Updated on Nov. 18 at 12 p.m.:
The Center for Biological Diversity sued the federal government for permitting offshore fracking in the Santa Barbara Channel and along the California Coast, alleging that it did not perform a proper environmental assessment.
The lawsuit, filed in federal court in Los Angeles on Nov. 15, seeks a court order prohibiting the federal government from approving fracking in federal waters off California’s coast unless and until it complies with the National Environmental Policy Act and Endangered Species Act.
The suit was filed after President-elect Donald Trump’s victory, which the center worries will lead to new drilling.

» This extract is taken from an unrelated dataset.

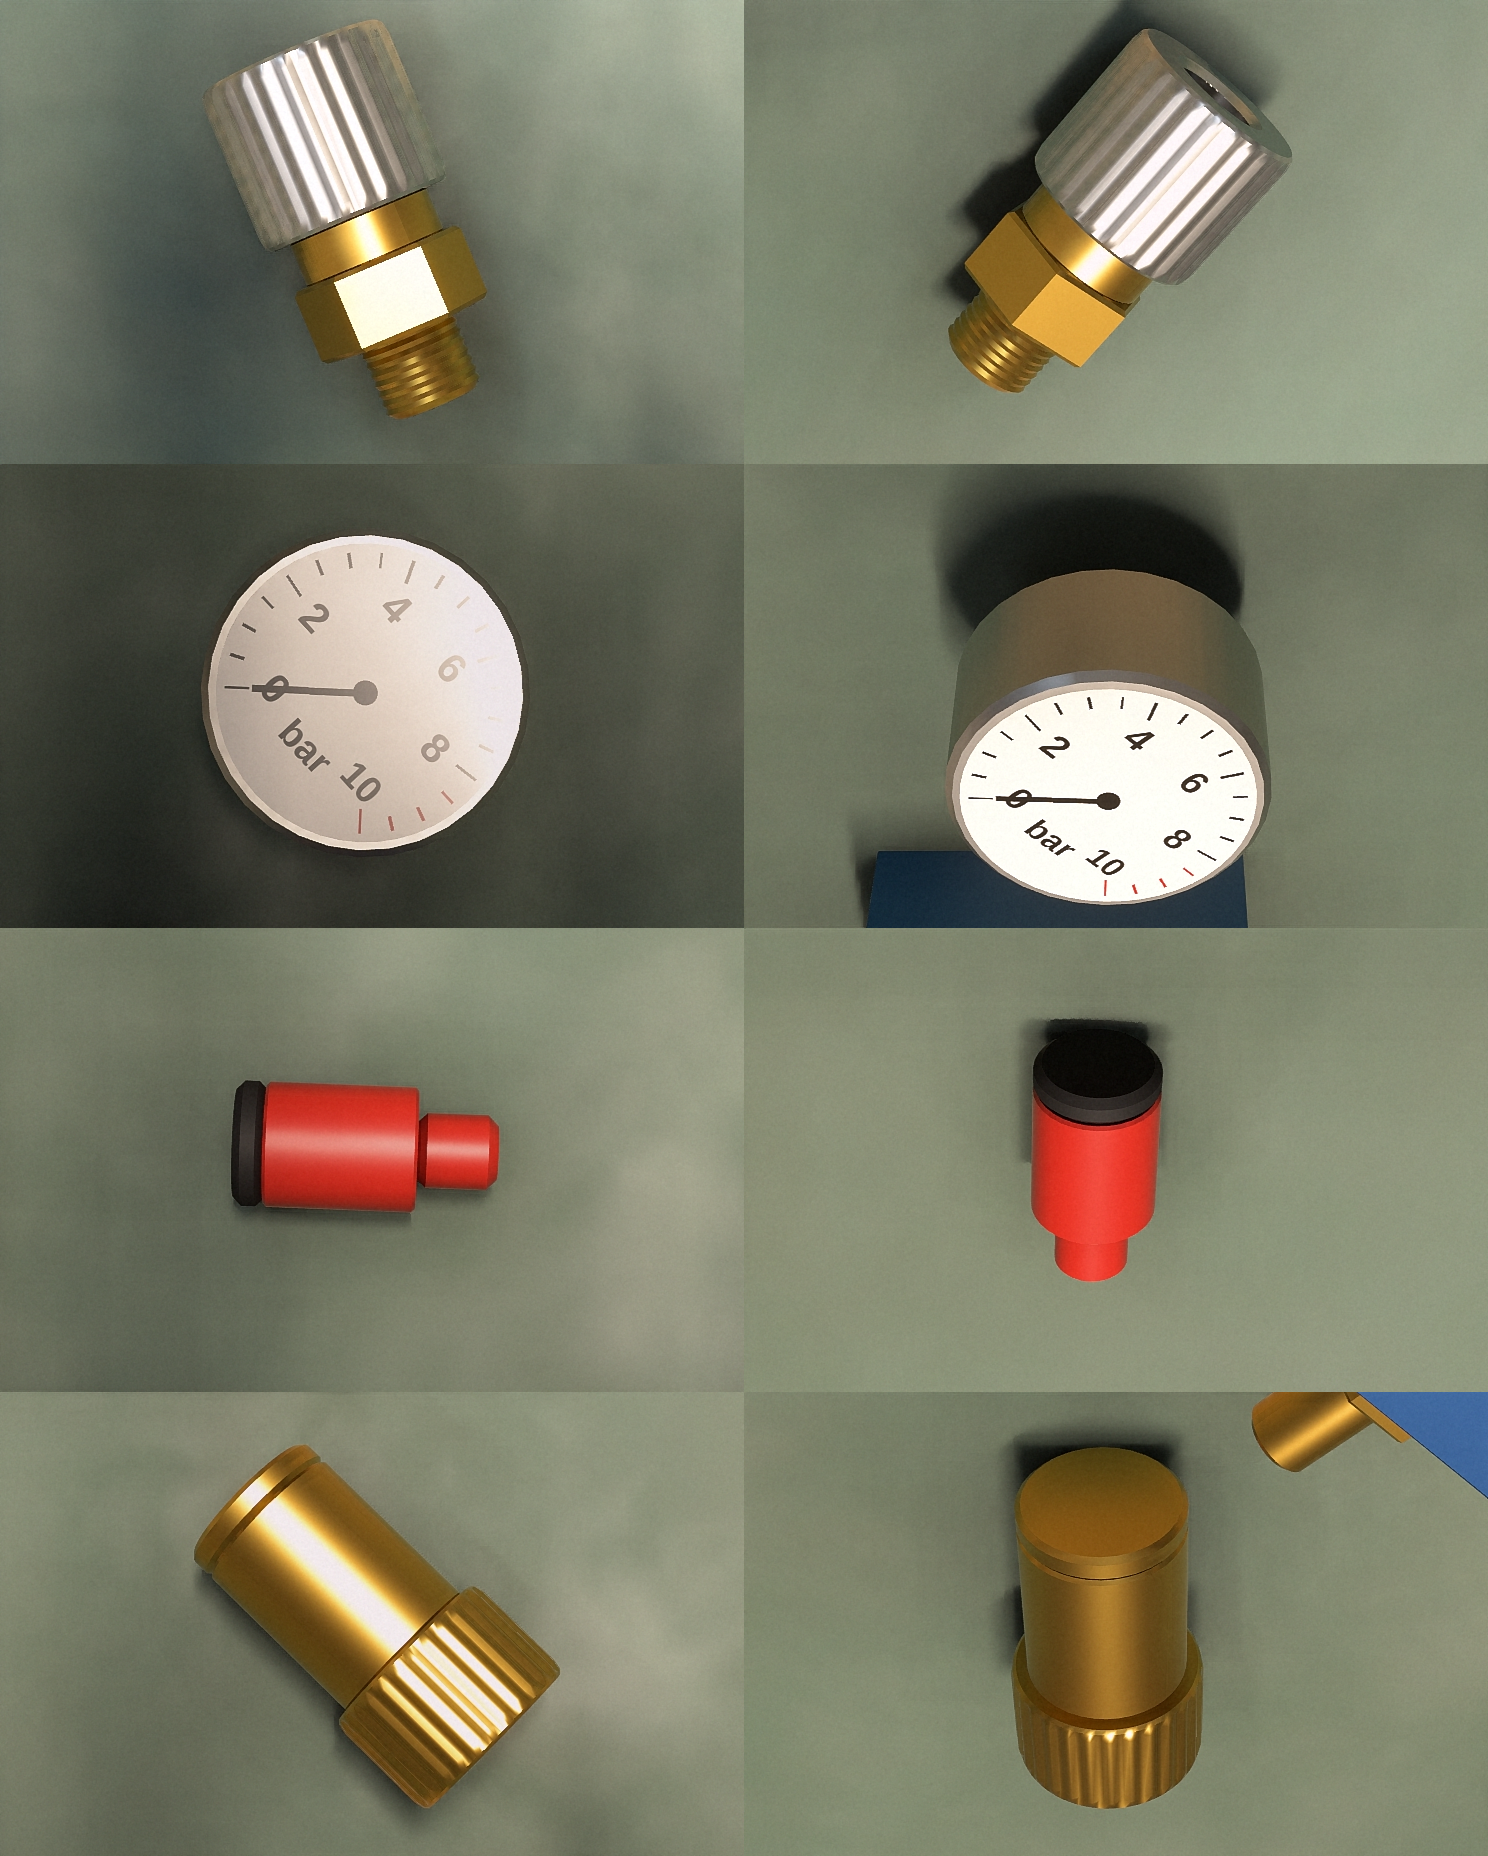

The center claims that the Bureau of Ocean Energy Management and the Bureau of Safety and Environmental Enforcement failed to fully disclose how the chemicals released during the process of injecting liquid at high pressure into subterranean rocks impact marine life and water quality.
“The bureaus issued a grossly inadequate, illogical and uniformed programmatic environmental assessment and finding of no significant impact,” the lawsuit reads. “The programmatic environmental assessment and finding of no significant impact fail to take the legally required ‘hard look’ at the direct, indirect and cumulative impacts of the bureaus’ decision to authorize offshore fracking and other well stimulation on the Pacific outer continental shelf, and fail to analyze a reasonable range of alternatives to that decision.”
The BSEE told the Business Times that it would not comment on pending litigation.
The Environmental Defense Center and Santa Barbara Channelkeeper filed a similar suit on Nov. 11 that aims to block the federal government from issuing new permits for offshore fracking in Southern California and the Santa Barbara Channel due to a lacking environmental review.
The EDC previously sued BOEM and BSEE regarding the agencies allowing more than 50 permits for offshore well stimulation, including fracking and acidizing, without an environmental review. That lawsuit led to a settlement agreement requiring the agencies to prepare the first ever environmental review of offshore fracking and acidizing, the EDC said.
Fracking or acidizing would have no significant impacts on the marine environment, nor would an accidental release of fluids during the well stimulation treatments, the BSEE’s programmatic environmental assessment concluded in May.
“Discharges will not compromise the biological productivity of coastal waters or inhibit the maintenance of optimum populations of marine organisms as required by Sections 30230 and 30231of the California Coastal Act,” the 302-page assessment reads.